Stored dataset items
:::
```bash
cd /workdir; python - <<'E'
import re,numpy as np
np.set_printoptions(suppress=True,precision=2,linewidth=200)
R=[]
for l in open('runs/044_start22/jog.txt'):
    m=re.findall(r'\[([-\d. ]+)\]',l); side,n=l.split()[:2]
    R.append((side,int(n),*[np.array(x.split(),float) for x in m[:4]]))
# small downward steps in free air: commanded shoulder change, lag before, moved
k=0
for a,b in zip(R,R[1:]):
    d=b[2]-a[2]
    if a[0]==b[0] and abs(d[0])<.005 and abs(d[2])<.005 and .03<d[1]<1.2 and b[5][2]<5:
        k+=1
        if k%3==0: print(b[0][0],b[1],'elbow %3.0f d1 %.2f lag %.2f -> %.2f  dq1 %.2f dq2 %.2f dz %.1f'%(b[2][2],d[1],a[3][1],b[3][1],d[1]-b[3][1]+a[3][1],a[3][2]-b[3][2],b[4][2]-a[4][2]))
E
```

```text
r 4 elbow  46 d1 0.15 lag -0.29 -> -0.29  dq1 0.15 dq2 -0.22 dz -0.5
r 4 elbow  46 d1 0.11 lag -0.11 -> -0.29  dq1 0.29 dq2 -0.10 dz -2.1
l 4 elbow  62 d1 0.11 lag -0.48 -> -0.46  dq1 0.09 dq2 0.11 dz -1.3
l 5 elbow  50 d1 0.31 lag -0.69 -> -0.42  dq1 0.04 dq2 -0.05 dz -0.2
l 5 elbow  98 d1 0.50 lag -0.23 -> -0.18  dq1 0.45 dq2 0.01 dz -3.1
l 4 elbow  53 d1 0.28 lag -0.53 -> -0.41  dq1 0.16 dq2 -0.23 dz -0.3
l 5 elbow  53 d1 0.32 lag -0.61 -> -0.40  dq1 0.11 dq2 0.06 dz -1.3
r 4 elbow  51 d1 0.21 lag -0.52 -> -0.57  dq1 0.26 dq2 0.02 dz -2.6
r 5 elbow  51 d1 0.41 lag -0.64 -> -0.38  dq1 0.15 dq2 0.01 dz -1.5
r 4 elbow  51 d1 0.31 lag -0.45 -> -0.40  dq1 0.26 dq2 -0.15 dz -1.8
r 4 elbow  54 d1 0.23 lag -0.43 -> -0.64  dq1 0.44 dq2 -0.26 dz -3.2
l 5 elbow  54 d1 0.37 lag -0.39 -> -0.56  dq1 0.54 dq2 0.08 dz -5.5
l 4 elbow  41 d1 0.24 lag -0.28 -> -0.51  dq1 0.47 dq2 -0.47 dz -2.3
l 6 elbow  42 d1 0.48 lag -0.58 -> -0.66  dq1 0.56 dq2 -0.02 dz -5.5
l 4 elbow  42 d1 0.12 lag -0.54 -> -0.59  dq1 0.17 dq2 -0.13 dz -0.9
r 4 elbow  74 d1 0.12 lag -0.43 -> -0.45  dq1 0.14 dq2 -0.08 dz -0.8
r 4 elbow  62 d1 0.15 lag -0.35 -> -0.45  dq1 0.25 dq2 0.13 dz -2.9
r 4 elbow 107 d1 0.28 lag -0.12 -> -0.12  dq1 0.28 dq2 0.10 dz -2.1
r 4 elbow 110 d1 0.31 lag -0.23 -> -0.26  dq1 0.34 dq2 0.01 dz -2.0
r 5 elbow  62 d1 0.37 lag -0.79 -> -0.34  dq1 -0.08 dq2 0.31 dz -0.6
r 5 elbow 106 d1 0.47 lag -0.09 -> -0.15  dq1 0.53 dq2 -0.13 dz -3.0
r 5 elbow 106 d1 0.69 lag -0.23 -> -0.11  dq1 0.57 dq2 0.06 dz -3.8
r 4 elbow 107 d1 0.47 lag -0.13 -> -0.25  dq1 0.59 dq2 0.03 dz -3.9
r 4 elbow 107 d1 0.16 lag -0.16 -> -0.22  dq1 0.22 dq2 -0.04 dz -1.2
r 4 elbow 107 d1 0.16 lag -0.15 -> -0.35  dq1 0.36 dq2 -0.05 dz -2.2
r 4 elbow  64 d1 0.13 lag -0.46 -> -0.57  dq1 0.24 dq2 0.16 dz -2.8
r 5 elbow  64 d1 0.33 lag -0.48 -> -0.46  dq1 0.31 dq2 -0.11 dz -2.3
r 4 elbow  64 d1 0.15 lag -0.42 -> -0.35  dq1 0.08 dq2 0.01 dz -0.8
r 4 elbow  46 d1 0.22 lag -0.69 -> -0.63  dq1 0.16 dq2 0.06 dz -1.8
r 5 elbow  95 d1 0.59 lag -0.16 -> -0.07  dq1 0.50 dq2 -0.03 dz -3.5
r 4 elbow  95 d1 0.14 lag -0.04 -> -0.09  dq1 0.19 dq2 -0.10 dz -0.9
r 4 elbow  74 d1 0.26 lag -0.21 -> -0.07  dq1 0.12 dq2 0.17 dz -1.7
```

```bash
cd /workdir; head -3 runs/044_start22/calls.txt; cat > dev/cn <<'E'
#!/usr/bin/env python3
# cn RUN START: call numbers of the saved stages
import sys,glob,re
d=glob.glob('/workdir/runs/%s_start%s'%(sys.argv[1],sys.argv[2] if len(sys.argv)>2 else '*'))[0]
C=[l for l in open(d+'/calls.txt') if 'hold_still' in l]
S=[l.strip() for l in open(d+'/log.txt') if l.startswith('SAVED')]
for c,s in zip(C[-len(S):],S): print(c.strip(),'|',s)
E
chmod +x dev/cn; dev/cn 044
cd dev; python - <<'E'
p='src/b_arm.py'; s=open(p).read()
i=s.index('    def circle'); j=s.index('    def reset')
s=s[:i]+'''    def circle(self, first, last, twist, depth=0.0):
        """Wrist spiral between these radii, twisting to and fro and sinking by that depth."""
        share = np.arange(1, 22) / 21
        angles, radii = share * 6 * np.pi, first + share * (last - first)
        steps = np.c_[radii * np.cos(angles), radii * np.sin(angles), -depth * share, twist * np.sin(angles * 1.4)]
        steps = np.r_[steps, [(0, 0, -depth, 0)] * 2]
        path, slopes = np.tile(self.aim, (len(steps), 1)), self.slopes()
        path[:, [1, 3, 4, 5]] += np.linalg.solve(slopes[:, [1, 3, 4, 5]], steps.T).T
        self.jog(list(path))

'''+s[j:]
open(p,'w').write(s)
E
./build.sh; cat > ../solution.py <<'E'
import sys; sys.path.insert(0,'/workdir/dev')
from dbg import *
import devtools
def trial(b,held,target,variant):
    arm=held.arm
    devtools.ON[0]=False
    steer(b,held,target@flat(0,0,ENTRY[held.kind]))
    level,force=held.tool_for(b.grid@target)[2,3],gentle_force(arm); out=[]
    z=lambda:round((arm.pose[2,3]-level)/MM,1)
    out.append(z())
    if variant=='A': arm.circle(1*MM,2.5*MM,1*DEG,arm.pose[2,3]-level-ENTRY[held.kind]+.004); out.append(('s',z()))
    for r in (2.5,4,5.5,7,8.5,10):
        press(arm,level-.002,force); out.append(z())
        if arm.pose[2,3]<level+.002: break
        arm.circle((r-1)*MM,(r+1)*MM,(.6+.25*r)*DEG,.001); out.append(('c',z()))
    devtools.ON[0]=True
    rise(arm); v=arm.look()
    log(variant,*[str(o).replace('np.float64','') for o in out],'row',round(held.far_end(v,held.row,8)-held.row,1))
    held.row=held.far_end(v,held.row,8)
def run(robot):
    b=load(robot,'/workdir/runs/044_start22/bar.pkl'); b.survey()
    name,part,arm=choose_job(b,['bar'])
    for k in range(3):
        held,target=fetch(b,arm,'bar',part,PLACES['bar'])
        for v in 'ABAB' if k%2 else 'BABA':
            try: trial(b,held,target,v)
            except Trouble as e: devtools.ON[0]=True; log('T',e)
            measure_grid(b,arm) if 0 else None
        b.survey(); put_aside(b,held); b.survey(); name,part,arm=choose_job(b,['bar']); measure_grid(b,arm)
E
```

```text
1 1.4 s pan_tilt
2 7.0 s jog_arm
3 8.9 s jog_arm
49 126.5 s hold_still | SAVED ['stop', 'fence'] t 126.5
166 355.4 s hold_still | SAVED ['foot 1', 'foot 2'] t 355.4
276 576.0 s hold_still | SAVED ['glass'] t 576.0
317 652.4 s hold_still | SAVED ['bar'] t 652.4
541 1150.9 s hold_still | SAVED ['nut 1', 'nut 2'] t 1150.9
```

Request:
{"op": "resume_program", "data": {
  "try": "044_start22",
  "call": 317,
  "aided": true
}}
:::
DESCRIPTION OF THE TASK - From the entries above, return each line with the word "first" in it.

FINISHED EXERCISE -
s=s[:i]+'''    def circle(self, first, last, twist, depth=0.0):
        angles, radii = share * 6 * np.pi, first + share * (last - first)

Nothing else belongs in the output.